Alzheimer’s disease – current trends in basic and clinical research. Highlights from the 16th ECNP

Advances in the molecular biological knowledge of neuronal nicotinic acetylcholine receptors (nAChRs) have led to a growing interest by the pharmaceutical industry in the development of novel compounds that selectively modulate nAChR function. The ability of (-)-nicotine, an activator of nAChRs, to enhance attentional aspects of cognition in animals and humans, to exert neuroprotective and anxiolytic-like effects, and presumably to mediate the negative correlation between smoking and Alzheimer's (and Parkinson's) Disease, has focused interest on the potential therapeutic utility of modulators of nAChR function for treatment of some of the deficits associated with these progressive, neurodegenerative conditions.
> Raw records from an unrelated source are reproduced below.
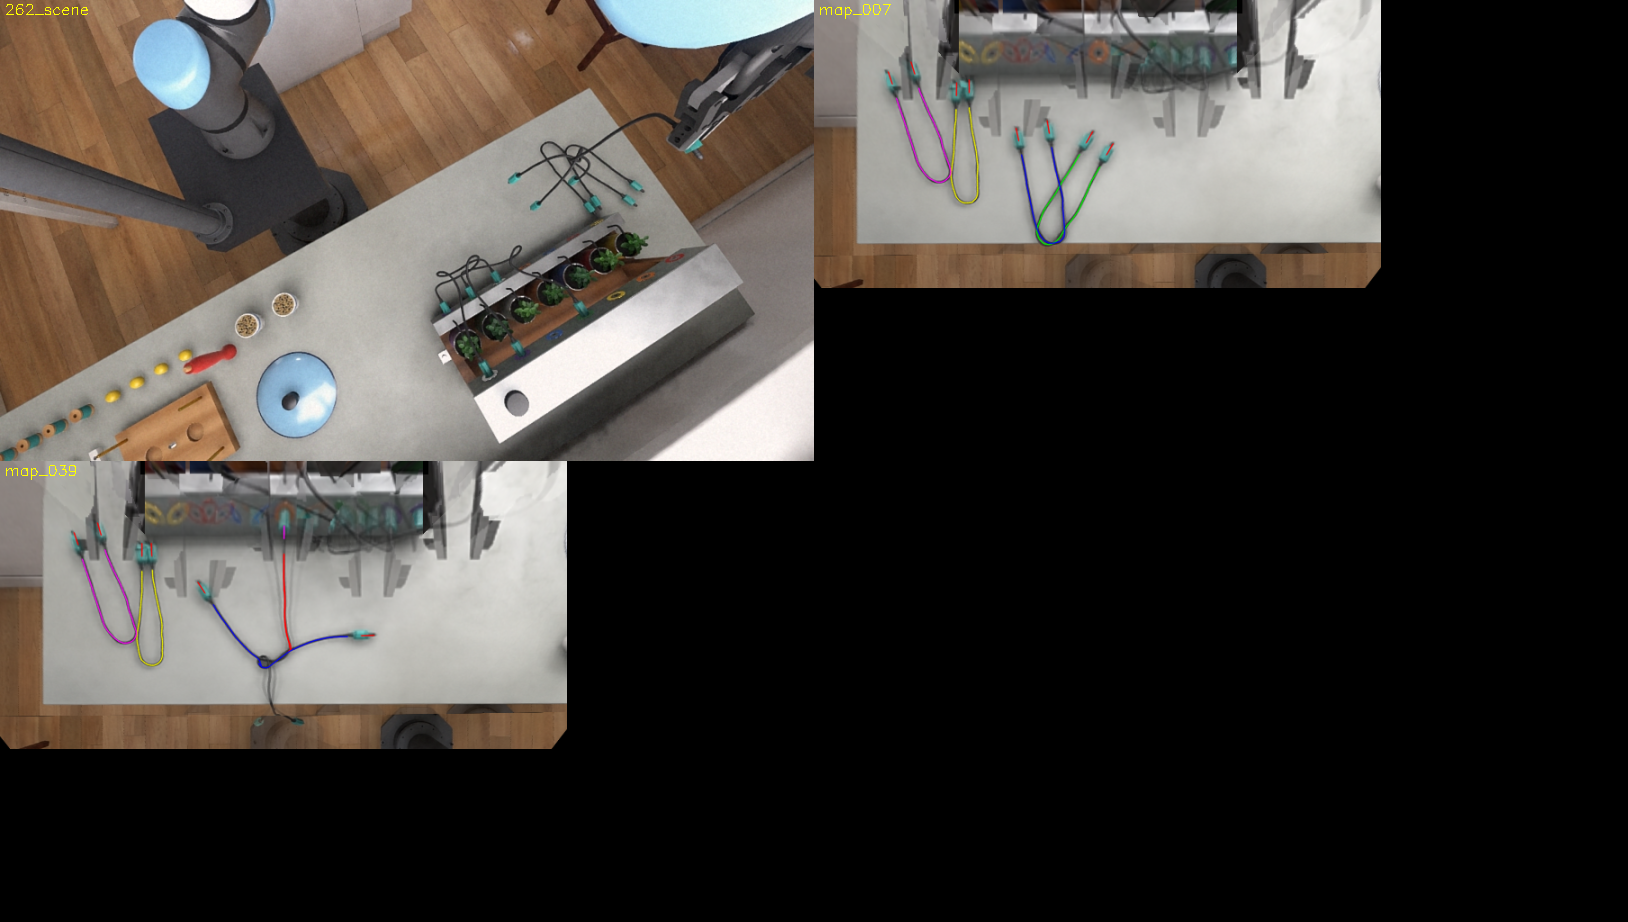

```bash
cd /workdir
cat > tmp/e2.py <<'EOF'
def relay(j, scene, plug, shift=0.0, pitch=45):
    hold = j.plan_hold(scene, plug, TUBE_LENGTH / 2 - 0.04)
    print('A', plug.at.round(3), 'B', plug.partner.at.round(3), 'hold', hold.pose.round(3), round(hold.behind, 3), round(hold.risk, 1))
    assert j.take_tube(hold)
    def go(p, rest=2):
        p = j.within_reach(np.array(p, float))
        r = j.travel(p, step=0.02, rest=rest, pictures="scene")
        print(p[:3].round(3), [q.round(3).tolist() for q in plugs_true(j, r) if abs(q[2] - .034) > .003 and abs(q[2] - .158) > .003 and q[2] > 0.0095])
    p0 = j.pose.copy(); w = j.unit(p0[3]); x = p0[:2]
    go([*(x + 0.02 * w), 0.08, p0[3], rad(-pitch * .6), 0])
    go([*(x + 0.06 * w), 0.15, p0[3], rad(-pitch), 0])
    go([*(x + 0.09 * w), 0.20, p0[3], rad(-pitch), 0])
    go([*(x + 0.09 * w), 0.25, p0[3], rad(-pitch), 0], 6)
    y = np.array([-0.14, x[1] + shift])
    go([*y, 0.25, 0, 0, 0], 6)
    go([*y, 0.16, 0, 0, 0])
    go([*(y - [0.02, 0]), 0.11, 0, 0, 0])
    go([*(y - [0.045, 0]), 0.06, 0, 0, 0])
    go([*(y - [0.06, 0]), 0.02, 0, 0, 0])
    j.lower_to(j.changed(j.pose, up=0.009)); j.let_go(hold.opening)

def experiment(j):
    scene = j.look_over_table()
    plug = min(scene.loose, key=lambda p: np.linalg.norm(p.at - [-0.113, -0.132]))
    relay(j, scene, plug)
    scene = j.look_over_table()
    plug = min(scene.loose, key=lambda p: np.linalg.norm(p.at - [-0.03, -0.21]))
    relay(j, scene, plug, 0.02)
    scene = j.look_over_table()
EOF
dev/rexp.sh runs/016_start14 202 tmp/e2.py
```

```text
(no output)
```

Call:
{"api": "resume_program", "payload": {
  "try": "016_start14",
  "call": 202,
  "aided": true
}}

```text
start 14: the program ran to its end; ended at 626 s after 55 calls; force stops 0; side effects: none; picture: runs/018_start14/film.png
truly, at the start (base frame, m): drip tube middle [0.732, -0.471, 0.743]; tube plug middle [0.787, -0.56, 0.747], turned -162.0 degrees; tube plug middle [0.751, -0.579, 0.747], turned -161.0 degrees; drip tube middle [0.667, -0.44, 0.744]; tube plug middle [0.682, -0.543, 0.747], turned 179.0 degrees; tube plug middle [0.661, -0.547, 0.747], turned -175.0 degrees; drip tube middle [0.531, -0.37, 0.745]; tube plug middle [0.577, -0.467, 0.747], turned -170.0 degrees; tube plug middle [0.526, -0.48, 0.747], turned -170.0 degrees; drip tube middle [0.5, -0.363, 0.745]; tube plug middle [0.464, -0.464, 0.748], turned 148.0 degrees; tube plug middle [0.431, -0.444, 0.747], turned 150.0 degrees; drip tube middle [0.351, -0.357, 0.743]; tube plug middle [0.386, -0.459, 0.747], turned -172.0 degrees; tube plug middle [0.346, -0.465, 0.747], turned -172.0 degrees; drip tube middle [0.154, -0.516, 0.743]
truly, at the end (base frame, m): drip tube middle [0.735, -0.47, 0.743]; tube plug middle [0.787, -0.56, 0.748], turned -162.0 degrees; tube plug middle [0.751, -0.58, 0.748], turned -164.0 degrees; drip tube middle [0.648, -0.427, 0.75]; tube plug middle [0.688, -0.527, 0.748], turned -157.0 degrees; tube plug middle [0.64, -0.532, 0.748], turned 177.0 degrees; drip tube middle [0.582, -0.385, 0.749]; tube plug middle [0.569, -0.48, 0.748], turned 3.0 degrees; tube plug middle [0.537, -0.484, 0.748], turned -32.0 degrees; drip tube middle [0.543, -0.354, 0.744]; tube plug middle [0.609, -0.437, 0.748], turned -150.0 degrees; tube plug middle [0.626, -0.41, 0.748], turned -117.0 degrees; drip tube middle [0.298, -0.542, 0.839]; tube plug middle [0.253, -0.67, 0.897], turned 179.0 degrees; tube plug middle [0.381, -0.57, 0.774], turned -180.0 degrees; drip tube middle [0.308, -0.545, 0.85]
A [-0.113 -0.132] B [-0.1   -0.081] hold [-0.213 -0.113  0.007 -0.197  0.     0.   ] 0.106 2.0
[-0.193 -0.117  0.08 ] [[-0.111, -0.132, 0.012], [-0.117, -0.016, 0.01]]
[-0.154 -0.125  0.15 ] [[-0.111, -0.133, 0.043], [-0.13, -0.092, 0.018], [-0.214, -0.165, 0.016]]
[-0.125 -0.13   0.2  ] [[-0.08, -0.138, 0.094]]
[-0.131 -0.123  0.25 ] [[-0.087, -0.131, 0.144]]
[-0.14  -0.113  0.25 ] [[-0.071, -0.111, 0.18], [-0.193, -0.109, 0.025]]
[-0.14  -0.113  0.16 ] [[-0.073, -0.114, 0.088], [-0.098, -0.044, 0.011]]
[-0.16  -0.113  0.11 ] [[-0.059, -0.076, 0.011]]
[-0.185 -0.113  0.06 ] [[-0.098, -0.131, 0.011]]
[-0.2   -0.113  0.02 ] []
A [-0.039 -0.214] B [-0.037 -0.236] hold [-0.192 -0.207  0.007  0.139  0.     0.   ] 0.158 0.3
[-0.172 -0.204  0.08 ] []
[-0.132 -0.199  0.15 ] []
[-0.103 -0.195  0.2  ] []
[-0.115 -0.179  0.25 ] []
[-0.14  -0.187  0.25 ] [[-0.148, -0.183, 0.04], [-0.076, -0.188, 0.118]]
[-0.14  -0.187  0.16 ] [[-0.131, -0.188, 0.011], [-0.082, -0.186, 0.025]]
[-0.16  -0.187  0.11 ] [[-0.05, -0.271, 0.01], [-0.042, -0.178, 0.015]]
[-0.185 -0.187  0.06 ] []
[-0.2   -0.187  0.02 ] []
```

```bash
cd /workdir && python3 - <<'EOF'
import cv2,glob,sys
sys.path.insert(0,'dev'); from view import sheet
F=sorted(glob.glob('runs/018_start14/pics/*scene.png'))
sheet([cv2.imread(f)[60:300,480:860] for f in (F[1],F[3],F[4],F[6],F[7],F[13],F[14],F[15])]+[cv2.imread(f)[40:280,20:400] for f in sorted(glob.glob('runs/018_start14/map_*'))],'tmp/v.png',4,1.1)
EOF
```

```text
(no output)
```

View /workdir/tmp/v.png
Numerous compounds are known which activate nAChRs and which might serve as lead compounds toward the development of such agents. The pharmacologic diversity of neuronal nAChR subtypes suggests the possibility of developing selective compounds which would have more favourable side-effect profiles than existing agents. This broader class of agents, collectively called cholinergic channel modulators (ChCMs), is anticipated to encompass compounds which would have more favourable side-effect profiles than existing agents, which generally exhibit low selectivity. This selectivity may be achieved by preferentially activating some subtypes of nAChRs (i.e., Cholinergic Channel Activators, ChCAs) or inhibiting the function of other subtypes (Cholinergic Channel Inhibitors, ChCIs). An overview of the biology of nAChRs and the rationale for the use of ChCMs for the treatment of dementia related to neurodegenerative diseases are presented, followed by a discussion of lead compounds and compounds under consideration for clinical evaluation.